NEATH ABBEY,
Glamorganshire.

“So fares it with the things of earth
Which seem most constant: there will come the cloud
That shall enfold them up, and leave their place
A seat for emptiness. Our narrow ken
Reaches too far, when all that we behold
Is but the havoc of wide-wasting Time—
Or what he soon shall spoil.”

WE learn from Bishop Tanner, that Richard de Grainville, and Constance, his wife, gave their chapel,[397] in the Castle at Nethe, the tithes belonging to it, a large tract of waste land, and other possessions, in the time of Henry I., to the abbot and convent of Savigny, near Lyons, that they might build an abbey here in Wales. And a very fair abbey, dedicated to the Holy Trinity, was built accordingly on the west side of the river, a little below the town of Neath, for monks of the order of Savigny, or Fratres Grisei, who soon afterwards became Cistercians.

Notwithstanding the original gift to Savigny, as we learn from the same authority, he did not find any proof that this house was ever subject to that foreign abbey, or accounted as an alien priory. Being an abbey, it could not be a cell; and appears rather to have been a daughter-house to Savigny, in the same way as already described in our account of the two Llanthonys—mother and daughter. In the Appendix to the Monasticon may be seen the founder’s charter, with two subsequent charters of confirmation from King John.[398] From a manuscript notice in Benet’s College, Cambridge, we learn that, at the time of the dissolution, there were only eight monks in Neath Abbey. In the twenty-sixth of Henry VIII., the gross revenue of the house amounted to £150. 4s. 9d., the clear income to £132. 7s. 7-1/4d. The site was granted to Sir Richard Williams, alias Cromwell,[399] in exchange.

The Seal of the abbey represented the Blessed Virgin, crowned and standing, holding in her right hand a lily, in her left the infant Jesus; in a base, a shield with the arms of Grainville the founder—namely, three clarions: the legend—“Sigillvm. Comvne. Monaster. Beate. Marie. de Neth.” A very imperfect impression of this seal is to be seen in the Augmentation Office.

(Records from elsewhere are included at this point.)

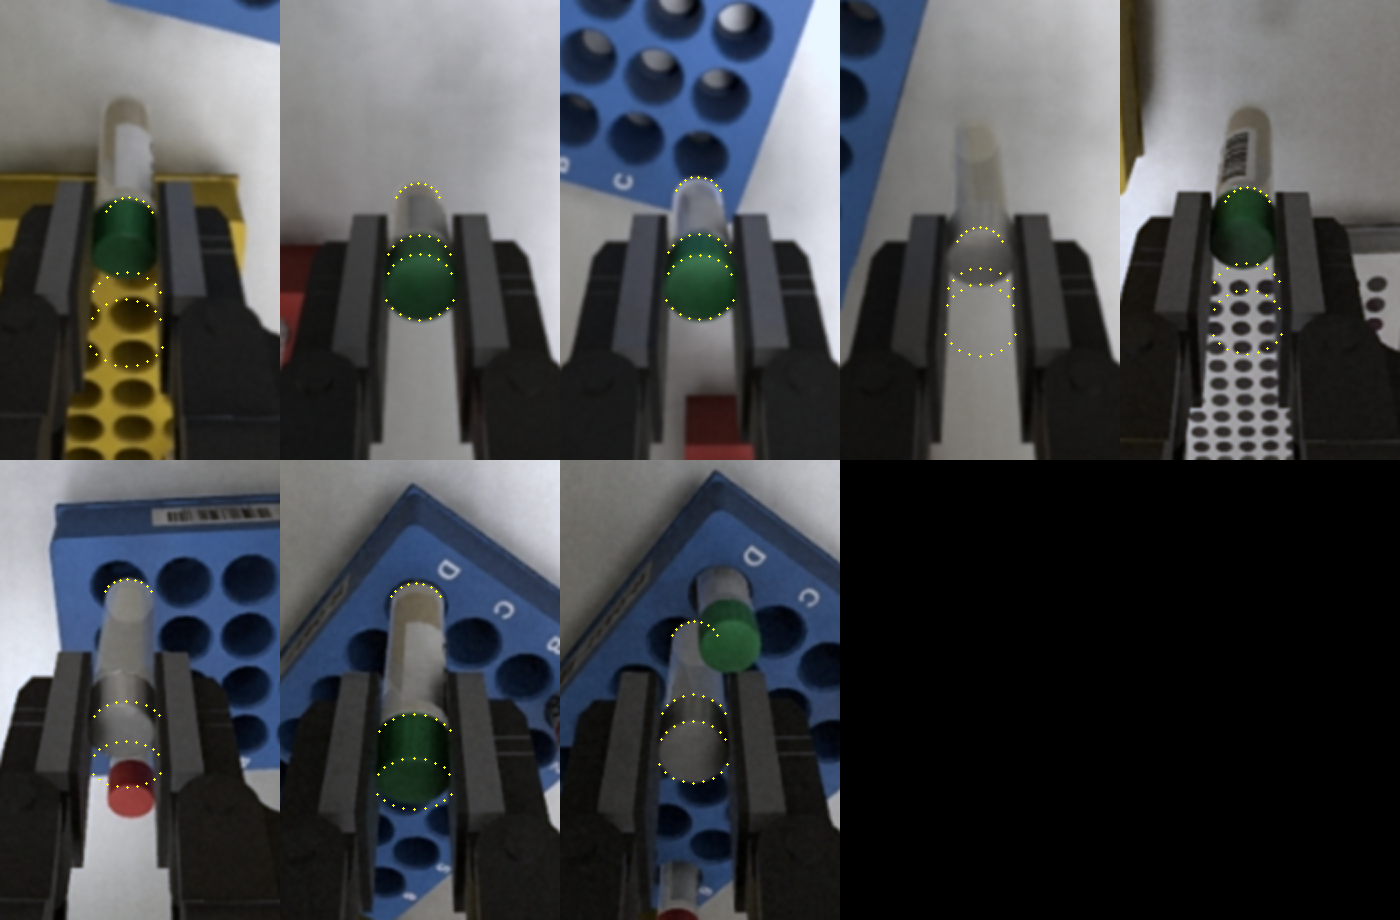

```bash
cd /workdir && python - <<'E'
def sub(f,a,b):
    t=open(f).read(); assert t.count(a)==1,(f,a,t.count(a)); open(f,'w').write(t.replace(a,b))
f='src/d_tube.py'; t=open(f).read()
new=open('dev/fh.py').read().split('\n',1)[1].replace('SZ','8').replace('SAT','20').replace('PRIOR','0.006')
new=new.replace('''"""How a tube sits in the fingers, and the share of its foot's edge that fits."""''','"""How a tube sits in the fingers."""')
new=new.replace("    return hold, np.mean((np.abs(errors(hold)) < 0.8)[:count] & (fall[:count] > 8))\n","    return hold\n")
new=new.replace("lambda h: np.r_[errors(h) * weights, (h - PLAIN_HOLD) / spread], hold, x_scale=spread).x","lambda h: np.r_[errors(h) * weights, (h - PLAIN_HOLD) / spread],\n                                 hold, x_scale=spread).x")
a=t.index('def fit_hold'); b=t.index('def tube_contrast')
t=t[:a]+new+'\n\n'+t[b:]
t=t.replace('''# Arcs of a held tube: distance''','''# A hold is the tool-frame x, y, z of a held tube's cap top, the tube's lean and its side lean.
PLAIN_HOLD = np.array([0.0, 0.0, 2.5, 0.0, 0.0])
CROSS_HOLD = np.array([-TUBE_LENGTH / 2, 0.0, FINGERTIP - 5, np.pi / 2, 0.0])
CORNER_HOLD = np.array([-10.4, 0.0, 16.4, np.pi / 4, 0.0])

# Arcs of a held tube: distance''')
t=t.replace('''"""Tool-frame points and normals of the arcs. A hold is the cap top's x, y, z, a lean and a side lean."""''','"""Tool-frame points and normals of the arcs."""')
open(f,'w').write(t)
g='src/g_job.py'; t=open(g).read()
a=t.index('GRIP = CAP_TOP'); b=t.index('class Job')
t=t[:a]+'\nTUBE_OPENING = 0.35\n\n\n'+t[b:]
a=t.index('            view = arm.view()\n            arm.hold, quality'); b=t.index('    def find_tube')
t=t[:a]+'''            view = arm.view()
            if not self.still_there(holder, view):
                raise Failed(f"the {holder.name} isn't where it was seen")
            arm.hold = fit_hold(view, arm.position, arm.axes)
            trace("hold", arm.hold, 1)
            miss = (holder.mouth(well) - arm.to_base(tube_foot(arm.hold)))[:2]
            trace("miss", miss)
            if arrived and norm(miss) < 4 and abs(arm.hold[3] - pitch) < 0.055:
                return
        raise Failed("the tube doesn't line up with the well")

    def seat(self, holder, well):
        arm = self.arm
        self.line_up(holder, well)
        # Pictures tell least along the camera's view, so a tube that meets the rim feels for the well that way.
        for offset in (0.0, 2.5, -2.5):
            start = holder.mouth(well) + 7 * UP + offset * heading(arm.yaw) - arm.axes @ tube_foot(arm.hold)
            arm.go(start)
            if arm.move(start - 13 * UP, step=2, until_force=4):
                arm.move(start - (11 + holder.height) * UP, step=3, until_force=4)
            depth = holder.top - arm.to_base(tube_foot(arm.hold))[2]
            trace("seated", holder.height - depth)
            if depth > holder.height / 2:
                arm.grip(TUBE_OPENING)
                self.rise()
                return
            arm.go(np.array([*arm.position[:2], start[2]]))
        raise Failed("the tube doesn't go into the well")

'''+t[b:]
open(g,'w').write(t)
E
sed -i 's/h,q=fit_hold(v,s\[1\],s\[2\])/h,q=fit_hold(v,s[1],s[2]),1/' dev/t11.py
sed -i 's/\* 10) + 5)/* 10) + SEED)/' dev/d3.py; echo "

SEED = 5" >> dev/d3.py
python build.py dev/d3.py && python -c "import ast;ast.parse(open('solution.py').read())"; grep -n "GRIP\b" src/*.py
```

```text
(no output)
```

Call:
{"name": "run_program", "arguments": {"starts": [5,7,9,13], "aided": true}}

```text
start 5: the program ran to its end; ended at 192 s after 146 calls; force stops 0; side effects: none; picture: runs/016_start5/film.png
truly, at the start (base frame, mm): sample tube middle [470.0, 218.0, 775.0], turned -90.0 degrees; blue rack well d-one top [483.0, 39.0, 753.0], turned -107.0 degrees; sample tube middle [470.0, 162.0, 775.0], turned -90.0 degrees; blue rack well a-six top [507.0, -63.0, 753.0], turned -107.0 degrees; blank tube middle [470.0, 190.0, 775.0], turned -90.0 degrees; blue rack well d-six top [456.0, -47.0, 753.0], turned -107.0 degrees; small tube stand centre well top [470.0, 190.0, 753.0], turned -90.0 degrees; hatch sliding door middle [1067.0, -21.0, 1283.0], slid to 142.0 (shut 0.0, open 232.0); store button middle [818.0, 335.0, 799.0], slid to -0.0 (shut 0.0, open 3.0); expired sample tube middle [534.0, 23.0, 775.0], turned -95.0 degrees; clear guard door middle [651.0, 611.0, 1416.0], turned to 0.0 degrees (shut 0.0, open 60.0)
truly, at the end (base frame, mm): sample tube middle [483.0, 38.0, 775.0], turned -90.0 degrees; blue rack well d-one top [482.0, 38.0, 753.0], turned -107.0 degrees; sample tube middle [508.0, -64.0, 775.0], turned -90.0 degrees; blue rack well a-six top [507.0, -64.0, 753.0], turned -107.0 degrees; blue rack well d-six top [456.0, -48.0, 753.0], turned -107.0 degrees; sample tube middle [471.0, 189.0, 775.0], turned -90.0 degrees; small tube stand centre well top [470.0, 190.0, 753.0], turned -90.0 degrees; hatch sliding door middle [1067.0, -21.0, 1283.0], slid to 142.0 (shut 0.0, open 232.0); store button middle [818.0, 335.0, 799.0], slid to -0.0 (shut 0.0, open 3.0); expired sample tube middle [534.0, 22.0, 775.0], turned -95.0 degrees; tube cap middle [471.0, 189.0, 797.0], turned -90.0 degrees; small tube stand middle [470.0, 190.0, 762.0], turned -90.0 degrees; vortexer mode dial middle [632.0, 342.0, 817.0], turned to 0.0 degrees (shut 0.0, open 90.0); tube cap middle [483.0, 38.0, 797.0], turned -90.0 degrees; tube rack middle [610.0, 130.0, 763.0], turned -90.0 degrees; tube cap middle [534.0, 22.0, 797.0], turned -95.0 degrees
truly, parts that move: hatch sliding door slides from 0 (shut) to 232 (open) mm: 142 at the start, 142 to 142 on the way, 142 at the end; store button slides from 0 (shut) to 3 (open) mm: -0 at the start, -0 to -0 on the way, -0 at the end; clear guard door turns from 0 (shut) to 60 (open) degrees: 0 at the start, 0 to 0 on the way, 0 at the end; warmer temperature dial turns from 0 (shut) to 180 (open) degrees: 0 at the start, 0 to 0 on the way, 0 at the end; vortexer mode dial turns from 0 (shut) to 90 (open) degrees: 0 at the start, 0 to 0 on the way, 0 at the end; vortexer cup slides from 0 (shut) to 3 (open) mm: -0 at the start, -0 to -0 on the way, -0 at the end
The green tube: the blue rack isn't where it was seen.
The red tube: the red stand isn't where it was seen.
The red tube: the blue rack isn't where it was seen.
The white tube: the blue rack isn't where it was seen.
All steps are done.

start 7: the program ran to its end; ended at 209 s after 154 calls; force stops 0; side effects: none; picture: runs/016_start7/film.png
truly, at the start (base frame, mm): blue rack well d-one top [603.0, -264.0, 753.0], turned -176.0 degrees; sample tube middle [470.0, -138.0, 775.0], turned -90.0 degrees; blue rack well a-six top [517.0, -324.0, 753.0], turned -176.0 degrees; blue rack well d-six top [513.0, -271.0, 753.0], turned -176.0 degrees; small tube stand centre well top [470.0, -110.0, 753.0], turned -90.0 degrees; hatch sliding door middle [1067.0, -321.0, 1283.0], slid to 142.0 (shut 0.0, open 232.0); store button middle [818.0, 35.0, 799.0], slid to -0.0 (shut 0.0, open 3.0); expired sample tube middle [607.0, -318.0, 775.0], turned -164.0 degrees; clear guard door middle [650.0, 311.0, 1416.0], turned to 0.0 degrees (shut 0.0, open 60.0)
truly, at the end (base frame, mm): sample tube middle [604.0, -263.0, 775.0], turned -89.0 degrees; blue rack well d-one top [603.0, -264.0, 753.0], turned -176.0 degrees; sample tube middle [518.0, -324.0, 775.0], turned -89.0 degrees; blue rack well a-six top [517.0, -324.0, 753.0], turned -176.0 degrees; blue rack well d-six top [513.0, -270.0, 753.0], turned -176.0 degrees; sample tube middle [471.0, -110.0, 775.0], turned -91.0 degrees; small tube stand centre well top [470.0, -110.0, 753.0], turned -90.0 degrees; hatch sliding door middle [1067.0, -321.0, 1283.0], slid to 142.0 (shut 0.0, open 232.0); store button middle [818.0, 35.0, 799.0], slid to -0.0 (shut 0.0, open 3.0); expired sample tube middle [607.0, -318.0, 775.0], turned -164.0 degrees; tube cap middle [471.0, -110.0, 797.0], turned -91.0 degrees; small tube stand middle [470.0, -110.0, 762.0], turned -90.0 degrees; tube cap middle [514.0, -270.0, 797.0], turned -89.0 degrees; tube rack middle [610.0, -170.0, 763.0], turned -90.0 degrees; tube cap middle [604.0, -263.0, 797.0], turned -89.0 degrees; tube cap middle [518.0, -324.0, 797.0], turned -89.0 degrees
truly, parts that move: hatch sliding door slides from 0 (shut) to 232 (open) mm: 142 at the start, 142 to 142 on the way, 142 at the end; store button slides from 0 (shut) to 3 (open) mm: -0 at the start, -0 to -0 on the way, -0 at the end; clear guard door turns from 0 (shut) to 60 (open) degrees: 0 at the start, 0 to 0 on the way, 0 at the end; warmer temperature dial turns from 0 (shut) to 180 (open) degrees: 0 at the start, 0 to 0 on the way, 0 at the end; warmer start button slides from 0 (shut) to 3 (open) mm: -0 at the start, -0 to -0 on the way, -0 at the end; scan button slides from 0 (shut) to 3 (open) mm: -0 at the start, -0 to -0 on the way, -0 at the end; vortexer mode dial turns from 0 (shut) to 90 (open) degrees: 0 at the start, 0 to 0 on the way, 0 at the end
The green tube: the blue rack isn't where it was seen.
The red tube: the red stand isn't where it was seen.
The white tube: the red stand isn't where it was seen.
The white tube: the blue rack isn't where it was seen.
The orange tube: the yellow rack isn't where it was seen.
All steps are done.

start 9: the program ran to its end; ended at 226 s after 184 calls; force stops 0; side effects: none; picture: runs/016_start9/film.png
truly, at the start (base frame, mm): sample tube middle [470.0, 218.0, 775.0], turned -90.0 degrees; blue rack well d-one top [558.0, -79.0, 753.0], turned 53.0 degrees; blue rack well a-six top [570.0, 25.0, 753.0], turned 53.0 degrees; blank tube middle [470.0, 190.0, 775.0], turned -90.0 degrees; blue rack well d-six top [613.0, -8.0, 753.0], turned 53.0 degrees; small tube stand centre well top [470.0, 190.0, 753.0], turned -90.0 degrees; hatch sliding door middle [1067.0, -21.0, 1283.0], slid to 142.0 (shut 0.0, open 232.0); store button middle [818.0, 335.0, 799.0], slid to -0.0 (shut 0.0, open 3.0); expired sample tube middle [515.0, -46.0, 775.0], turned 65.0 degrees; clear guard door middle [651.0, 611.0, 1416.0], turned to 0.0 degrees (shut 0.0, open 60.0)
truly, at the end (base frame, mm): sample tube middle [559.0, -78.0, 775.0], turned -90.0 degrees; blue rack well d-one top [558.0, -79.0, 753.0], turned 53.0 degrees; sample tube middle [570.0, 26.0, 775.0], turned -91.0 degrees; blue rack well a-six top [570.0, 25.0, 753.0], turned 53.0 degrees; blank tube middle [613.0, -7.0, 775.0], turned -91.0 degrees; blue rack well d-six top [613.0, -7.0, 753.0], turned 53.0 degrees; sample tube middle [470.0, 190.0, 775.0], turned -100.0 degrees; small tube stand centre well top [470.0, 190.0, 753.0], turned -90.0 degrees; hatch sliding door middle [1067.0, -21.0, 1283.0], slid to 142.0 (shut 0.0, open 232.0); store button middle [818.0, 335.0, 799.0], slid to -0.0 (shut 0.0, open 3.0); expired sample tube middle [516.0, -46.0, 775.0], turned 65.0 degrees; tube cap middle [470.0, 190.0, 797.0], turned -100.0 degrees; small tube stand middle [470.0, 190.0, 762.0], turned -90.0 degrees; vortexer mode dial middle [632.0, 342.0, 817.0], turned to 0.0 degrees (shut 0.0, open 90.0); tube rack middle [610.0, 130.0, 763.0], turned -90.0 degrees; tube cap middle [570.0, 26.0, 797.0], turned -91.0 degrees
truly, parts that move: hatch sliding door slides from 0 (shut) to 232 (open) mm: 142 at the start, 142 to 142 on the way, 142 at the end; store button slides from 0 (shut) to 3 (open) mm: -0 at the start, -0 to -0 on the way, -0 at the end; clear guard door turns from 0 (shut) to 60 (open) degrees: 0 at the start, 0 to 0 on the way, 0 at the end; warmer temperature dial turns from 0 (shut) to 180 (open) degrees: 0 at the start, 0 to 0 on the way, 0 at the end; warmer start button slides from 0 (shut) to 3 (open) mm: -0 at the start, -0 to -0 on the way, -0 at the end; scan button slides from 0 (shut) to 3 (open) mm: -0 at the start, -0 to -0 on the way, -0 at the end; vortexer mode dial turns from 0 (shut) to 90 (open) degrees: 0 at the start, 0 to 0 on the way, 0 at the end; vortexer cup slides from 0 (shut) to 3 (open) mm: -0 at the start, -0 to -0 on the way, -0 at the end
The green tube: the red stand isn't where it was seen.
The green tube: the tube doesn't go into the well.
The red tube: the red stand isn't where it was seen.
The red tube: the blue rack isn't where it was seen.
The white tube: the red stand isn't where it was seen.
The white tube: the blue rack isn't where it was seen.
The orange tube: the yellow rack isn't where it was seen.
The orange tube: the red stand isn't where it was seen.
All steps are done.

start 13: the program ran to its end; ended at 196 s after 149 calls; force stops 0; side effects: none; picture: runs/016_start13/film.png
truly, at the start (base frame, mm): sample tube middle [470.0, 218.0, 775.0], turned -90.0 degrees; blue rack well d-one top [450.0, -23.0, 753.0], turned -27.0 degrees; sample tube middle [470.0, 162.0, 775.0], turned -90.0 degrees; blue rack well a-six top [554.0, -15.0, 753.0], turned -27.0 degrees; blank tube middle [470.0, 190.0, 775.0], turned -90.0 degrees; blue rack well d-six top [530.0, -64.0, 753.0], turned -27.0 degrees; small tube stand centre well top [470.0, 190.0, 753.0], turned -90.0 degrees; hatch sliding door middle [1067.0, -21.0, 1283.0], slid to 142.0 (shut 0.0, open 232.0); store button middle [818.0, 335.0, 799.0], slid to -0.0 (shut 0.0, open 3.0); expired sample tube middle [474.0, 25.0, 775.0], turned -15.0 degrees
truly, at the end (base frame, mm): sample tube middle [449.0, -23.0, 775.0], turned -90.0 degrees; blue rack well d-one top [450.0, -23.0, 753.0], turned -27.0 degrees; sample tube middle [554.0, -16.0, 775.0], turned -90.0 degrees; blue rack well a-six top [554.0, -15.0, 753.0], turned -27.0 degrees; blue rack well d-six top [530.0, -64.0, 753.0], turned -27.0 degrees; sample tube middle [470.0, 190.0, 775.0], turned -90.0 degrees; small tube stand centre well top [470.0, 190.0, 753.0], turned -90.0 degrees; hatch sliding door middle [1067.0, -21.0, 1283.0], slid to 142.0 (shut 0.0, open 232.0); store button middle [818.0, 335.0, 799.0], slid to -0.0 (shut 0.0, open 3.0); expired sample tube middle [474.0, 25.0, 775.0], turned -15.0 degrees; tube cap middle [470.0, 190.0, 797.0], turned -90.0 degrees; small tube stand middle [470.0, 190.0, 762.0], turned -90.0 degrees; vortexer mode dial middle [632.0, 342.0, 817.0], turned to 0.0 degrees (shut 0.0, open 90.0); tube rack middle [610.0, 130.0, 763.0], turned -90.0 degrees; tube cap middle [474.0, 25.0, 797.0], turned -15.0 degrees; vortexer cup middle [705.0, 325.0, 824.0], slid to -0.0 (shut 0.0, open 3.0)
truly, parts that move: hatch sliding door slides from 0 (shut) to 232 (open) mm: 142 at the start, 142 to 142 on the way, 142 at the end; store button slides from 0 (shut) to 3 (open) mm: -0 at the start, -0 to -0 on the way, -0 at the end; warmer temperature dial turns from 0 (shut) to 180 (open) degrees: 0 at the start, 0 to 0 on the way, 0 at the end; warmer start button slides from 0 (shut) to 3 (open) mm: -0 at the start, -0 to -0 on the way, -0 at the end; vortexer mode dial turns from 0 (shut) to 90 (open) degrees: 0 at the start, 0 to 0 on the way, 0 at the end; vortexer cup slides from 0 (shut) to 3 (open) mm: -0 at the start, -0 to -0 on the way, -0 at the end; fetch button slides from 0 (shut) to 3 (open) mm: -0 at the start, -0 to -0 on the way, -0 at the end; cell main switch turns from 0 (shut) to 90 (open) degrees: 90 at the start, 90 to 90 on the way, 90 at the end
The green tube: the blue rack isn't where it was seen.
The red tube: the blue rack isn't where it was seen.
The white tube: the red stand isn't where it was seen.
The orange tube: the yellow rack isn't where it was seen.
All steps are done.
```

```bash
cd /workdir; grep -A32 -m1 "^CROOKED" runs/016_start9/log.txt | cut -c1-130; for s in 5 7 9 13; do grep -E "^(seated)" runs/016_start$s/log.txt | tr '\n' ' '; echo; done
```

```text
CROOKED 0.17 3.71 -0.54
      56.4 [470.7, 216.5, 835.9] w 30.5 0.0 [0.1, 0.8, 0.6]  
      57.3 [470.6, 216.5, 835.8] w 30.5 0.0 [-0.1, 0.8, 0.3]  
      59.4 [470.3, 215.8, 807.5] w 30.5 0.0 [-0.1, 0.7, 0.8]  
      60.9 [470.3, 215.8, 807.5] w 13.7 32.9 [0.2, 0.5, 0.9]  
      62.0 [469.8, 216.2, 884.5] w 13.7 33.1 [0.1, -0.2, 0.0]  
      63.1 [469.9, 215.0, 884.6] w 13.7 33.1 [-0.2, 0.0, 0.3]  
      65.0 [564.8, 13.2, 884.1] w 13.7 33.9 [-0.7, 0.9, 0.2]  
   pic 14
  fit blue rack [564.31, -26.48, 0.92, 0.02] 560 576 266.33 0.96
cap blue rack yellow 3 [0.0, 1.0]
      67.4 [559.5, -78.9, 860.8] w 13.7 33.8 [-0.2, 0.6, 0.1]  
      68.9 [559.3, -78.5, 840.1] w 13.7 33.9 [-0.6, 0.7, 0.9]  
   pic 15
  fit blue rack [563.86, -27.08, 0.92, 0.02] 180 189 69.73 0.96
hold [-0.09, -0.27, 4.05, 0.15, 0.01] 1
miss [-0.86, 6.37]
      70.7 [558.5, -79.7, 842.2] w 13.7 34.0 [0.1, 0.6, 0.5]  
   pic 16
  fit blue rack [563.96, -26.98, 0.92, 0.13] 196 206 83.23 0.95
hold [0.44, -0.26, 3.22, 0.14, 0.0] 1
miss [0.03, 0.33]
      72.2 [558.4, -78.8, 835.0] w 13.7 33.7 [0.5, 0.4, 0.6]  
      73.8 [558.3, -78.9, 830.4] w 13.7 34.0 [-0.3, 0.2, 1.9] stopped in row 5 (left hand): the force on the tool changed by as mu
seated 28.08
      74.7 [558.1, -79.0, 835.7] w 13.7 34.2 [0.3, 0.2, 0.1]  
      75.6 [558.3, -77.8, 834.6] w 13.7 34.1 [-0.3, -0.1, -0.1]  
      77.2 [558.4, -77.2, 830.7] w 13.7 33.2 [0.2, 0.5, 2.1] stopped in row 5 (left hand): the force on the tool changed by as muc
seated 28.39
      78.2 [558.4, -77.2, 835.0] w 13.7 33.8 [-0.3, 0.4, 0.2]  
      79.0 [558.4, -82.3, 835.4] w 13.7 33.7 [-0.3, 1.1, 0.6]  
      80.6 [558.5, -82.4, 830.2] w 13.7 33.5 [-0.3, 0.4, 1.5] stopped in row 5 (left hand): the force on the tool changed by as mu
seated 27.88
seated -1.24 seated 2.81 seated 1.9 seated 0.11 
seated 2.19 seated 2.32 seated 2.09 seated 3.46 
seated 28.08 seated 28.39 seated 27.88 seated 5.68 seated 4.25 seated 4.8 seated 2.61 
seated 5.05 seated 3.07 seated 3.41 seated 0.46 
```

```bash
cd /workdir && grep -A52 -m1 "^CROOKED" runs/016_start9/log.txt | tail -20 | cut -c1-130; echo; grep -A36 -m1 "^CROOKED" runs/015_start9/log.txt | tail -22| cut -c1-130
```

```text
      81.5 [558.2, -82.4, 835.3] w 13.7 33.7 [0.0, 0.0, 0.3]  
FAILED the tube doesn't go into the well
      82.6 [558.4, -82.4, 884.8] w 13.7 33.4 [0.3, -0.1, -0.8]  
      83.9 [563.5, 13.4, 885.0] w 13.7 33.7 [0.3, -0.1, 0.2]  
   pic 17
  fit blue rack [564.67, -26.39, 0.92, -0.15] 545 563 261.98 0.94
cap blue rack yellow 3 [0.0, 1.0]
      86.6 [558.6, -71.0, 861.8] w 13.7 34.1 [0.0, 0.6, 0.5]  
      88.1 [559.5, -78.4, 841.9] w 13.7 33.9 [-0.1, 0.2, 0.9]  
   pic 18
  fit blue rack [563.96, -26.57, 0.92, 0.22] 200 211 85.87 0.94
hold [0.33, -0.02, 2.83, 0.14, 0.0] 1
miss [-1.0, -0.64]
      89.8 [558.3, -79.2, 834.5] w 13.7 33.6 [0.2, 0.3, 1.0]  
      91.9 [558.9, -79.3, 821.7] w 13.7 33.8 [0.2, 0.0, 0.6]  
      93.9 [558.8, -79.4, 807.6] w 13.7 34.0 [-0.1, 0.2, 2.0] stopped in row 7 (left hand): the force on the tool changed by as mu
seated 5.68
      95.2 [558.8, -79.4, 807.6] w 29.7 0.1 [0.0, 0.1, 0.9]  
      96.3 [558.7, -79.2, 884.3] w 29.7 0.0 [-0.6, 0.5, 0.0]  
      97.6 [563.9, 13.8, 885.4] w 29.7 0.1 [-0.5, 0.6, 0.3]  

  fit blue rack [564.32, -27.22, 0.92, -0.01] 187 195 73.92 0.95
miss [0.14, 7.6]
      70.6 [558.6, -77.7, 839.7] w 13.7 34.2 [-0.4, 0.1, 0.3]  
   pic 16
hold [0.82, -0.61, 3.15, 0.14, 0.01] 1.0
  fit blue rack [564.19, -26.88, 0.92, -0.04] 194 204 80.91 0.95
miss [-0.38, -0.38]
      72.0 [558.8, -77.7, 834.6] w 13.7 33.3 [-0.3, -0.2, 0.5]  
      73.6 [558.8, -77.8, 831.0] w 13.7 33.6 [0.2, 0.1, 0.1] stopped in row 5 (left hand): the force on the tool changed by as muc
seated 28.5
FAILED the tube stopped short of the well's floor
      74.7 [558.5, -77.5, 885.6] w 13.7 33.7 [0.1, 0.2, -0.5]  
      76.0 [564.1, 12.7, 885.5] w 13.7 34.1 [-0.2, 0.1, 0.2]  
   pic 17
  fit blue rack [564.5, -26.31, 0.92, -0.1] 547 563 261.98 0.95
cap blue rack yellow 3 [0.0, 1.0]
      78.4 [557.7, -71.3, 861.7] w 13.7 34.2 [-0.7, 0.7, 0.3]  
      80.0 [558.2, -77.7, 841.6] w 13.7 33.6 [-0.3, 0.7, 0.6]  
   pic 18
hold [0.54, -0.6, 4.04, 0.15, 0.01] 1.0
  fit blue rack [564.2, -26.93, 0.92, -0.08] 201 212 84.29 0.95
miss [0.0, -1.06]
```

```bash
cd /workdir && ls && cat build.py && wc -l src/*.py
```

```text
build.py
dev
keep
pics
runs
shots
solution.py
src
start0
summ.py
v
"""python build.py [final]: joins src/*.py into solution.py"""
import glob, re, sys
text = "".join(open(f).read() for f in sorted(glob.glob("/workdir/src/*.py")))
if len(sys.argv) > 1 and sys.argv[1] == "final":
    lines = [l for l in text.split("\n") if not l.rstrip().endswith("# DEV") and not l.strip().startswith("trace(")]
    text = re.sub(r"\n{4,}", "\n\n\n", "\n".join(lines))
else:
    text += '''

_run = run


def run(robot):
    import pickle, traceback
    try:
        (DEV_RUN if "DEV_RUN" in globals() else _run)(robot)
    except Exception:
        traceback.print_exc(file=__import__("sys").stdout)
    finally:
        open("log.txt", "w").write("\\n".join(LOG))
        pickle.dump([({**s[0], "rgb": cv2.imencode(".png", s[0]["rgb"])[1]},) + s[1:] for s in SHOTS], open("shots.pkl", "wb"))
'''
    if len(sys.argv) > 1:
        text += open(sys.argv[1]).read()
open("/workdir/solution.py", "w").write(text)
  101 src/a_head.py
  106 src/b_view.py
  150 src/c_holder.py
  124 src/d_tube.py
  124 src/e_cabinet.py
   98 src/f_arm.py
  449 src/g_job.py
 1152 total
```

In Moore’s Monastic Remains, it has been observed, in a passage quoted from Leland, that Neath Abbey was ‘once the fairest in all Wales;’ and, from the ruins still remaining, much credit may be given to this description. The west end, excepting the great arch, was tolerably perfect in 1788; but previously to that time the east end and principal part of the nave had been demolished, while the lateral aisles remained covered with ivy. In addition to these, several apartments of the abbey were still standing on the south side of the church.

This monastery is said to have been so extensive, that seven preachers might hold forth at the same time in different parts of the building, without being mutually heard; but in the present day the crypt is the only characteristic feature that is left. The ruins, however—spread over an extensive area—still afford accommodation for numerous workmen employed in the famous iron-works of the place. It was in the Abbey-house of Neath, where he had taken refuge, that the unfortunate King Edward the Second was arrested:—

“Whither,” says the Chronicle, in a passage at once pathetic and picturesque,—“whither, in the meane space, doth woeful Edward flye? What force, what course, what way takes he, poore Prince? Oh! fearful condition of so great a monarche’s state, when a wife, a son, a kingdome are not trusted; and those only are trusted, who had nothing strong but a will to live and die with him!”... “The Queen, passing from Oxford to Gloucester, onward to the siege of Bristol Castle, grew all the whyle in her strength like a rouled snowball, or as a river, which spreads still broader from the fountaine to the ocean—‘vires acquirit eundo.’ For thither repayred to her, for the love of the young Prince, the Lord Percy, the Lord Wake, and others, as well out of the North, as the Marches of Wales. But Edward, having left the Earle of Winchester, and the elder Lord Spenser, in the Castle of Bristol, for the keeping thereof, meditates flight with a few into the isle of Lundie, in the Severne sea, or into Ireland; and while he wandereth about, not finding where to rest safe, his royall credite, name, and power—like a cliffe which, falling from the top of some huge rocke, breakes into the more pieces the further it rolles—are daily more and more diminisht as they scatter, till now at last they are come to a very nothing.

“After a week, therefore, spent upon the sea, Sir Thomas Blount forsaking him, and comming to the Queene he came on shore in Glamorganshire, where, with his few friends, he entrusted himself to God, and the faith of the Welsh, who indeed still loved him, lying hidden among them in the Abbey of Neath.

“The King not appearing, proclamations were every day made in the Queene’s army, declaring that it was the common consent of the realme that he should returne and receive the government thereof, so as he would conform himself to his people. This—whether stratagem or truth—not prevailing, Henry, Earle of Lancaster, the late Earle’s brother, Sir William de la Zouch, and Rhese-ap-Howell, a Welshman—who all of them had lands in that quarter where the Kinge concealed himselfe—were sent with coyne and forces to discover and take him.